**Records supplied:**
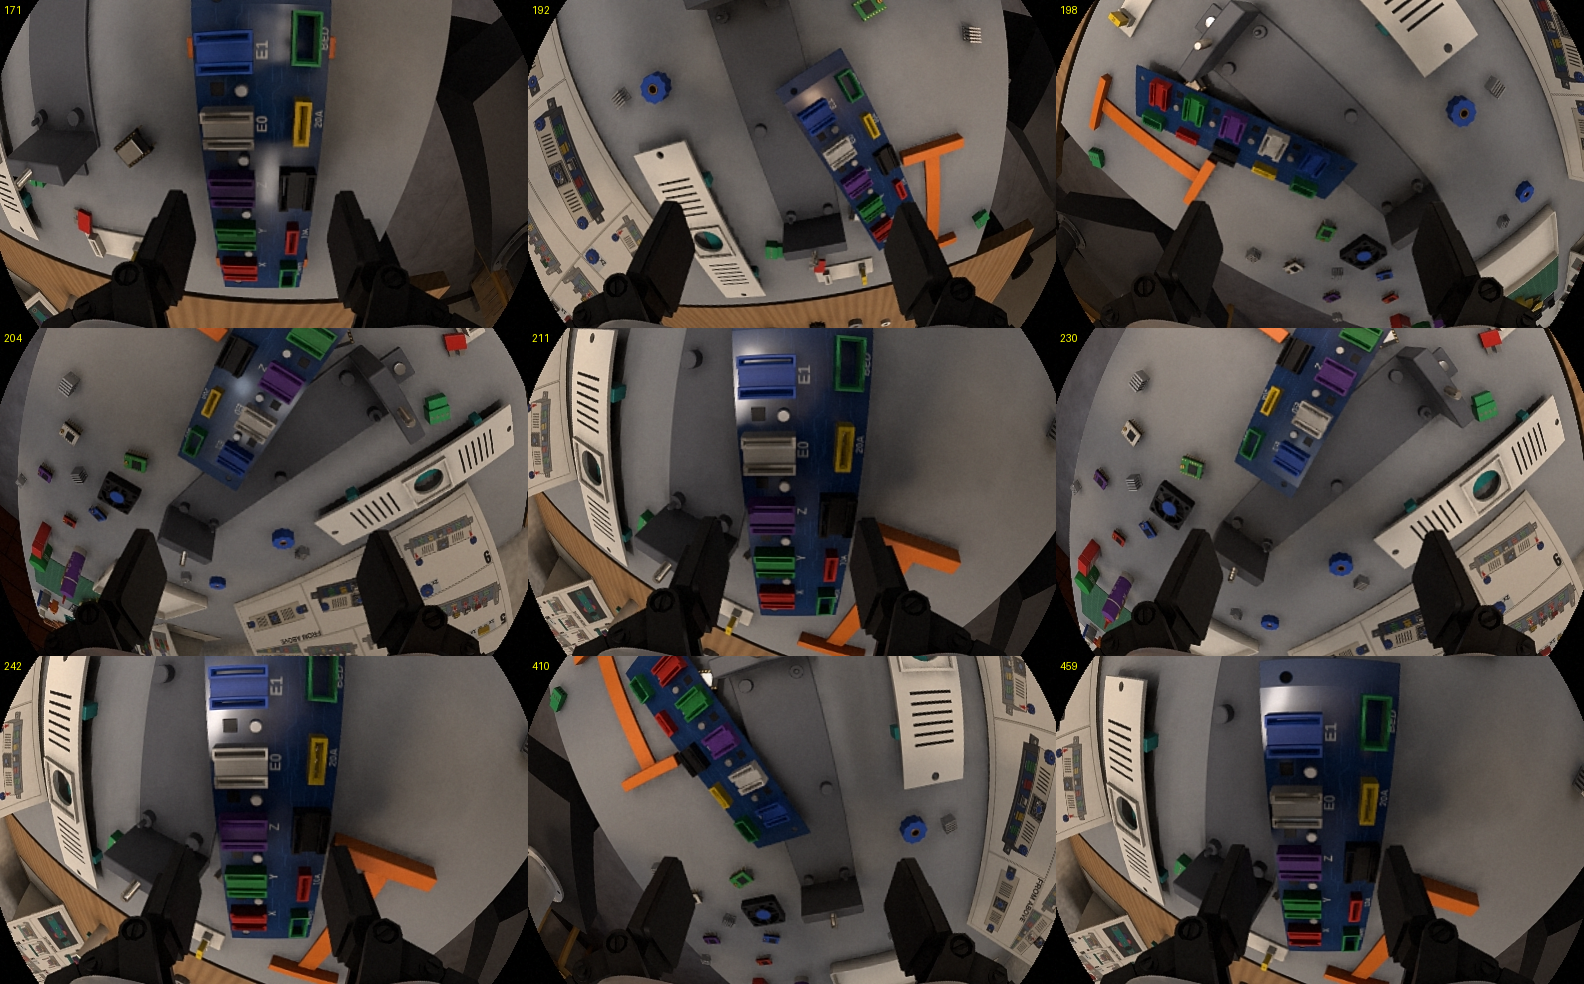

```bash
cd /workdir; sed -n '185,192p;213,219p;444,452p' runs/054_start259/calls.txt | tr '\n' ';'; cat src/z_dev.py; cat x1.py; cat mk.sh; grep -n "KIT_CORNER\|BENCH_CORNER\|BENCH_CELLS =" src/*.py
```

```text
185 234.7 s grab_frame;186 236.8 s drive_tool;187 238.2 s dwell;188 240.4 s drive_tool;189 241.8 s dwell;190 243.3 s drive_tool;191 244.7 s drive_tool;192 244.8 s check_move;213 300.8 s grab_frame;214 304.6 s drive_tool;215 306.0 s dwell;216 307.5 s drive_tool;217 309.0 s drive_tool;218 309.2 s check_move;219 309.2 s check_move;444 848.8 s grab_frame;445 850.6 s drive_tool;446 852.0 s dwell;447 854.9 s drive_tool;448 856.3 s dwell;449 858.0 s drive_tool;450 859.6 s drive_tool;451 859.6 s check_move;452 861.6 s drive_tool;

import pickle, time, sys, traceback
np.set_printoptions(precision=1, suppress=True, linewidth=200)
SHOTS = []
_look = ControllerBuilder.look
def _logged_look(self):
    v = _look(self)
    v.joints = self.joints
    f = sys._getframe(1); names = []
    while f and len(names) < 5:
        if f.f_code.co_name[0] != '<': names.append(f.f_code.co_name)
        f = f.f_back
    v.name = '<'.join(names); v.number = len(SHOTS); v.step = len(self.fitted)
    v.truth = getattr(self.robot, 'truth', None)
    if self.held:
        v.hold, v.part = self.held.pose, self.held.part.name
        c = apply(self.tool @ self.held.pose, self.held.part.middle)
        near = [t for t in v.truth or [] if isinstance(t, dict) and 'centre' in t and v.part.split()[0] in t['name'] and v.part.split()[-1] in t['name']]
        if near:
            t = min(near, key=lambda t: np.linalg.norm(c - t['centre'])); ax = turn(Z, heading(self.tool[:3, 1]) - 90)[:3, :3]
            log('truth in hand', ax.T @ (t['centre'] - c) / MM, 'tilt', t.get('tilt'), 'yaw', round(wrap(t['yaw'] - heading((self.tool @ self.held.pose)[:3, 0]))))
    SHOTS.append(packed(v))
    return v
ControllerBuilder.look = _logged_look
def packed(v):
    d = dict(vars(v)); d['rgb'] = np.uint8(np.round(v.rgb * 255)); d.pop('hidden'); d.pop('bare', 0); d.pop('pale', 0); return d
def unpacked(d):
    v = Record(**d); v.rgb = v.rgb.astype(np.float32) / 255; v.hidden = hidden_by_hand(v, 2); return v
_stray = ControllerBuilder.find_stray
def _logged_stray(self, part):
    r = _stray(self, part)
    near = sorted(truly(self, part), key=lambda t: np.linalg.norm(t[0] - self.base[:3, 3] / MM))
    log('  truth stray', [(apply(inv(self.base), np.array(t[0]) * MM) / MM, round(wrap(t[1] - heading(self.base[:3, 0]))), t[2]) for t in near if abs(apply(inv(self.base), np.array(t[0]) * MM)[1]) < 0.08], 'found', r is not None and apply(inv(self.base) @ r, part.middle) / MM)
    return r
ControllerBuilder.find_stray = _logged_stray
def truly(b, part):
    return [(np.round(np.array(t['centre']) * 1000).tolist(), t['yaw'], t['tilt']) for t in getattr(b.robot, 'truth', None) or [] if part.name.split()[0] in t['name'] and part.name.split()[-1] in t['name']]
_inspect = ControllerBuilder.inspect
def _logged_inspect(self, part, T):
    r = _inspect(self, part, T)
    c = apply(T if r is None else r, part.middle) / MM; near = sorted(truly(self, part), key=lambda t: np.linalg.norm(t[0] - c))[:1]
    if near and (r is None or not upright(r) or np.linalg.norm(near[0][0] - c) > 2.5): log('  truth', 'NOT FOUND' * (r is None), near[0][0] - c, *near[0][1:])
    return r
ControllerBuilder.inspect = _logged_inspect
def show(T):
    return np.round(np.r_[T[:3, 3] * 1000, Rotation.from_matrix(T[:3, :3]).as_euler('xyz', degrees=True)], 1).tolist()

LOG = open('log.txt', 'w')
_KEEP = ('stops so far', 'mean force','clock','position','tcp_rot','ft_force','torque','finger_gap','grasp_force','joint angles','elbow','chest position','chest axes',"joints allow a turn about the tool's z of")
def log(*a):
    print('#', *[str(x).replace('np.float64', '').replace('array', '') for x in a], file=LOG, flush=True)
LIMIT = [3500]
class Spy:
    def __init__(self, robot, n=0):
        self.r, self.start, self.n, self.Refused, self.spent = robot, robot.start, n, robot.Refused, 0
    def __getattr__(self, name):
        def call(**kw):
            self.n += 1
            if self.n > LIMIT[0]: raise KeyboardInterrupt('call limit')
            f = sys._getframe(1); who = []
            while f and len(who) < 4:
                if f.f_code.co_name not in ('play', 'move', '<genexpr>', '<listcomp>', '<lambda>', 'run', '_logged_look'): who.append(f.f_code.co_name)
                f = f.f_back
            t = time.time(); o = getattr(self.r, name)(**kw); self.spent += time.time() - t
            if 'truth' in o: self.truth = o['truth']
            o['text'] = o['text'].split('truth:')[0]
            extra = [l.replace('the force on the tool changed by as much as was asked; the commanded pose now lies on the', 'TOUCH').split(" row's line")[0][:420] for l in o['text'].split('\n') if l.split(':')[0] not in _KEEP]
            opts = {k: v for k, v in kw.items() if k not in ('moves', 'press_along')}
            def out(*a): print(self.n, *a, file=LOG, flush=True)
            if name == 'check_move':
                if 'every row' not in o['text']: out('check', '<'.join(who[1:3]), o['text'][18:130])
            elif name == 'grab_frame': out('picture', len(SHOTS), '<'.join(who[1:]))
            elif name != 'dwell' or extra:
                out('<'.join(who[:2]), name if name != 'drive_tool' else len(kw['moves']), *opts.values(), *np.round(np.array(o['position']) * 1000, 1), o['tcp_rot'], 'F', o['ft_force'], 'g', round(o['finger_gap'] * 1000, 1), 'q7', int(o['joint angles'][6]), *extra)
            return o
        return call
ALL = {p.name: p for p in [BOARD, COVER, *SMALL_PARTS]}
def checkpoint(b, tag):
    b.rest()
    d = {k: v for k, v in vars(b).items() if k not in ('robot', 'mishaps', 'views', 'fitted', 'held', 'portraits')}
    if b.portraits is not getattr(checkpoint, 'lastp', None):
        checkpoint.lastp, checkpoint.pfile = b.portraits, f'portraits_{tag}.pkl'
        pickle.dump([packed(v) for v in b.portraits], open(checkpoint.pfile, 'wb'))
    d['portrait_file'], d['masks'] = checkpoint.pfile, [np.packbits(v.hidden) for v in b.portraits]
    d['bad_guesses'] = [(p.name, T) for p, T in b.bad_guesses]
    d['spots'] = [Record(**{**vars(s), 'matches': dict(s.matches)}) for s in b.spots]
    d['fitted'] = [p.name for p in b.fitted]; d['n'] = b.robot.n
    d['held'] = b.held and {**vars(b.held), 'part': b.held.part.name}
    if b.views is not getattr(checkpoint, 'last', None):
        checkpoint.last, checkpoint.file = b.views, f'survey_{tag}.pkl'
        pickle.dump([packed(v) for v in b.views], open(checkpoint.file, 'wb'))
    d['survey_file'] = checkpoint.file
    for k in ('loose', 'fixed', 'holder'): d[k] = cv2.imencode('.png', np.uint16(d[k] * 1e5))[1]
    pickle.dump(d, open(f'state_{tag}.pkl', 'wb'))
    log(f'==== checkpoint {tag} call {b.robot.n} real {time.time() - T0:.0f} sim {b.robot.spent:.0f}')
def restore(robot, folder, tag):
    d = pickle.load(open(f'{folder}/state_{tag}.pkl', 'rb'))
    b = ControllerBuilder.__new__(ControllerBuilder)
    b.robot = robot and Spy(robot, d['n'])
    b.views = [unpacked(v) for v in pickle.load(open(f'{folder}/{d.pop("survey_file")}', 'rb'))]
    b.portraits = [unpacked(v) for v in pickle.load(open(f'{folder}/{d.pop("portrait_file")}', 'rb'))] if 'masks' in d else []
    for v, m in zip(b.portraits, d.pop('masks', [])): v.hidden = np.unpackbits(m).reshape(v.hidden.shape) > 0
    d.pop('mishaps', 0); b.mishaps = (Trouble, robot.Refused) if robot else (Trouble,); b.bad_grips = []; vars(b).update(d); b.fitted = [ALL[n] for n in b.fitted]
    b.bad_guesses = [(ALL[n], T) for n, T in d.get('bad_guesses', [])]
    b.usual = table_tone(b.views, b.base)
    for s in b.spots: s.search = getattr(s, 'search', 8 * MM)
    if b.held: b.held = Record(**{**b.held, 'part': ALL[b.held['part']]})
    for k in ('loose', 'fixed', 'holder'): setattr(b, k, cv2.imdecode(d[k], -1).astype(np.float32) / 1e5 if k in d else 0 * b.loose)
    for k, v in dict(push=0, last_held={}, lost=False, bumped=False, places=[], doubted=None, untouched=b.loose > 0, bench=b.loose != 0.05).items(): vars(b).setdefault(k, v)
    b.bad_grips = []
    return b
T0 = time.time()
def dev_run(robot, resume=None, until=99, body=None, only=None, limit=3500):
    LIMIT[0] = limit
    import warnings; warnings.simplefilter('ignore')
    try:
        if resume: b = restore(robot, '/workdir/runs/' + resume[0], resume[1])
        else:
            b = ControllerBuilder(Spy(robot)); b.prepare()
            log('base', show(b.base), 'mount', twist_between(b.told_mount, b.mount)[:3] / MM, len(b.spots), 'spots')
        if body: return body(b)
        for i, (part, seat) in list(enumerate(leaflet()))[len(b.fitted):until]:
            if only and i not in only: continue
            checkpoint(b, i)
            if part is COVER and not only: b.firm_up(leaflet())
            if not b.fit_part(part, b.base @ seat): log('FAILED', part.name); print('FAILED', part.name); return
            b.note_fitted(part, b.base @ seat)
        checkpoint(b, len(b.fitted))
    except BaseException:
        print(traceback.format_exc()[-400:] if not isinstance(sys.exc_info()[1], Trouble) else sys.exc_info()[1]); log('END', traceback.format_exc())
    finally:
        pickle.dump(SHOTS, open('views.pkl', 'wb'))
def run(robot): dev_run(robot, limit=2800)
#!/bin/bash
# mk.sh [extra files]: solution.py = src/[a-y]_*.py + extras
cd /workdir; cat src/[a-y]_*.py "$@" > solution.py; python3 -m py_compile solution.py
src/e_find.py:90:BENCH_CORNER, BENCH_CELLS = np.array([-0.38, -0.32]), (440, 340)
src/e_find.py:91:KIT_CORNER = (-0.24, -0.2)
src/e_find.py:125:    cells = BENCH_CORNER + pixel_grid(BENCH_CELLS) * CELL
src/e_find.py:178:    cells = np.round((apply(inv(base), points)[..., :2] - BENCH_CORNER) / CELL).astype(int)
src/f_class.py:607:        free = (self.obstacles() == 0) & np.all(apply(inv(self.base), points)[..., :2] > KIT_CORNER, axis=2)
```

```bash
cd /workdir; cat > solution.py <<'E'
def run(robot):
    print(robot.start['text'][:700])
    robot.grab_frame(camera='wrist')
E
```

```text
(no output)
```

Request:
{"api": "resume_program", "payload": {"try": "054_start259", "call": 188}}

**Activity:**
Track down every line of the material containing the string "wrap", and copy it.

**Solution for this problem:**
            log('truth in hand', ax.T @ (t['centre'] - c) / MM, 'tilt', t.get('tilt'), 'yaw', round(wrap(t['yaw'] - heading((self.tool @ self.held.pose)[:3, 0]))))
    log('  truth stray', [(apply(inv(self.base), np.array(t[0]) * MM) / MM, round(wrap(t[1] - heading(self.base[:3, 0]))), t[2]) for t in near if abs(apply(inv(self.base), np.array(t[0]) * MM)[1]) < 0.08], 'found', r is not None and apply(inv(self.base) @ r, part.middle) / MM)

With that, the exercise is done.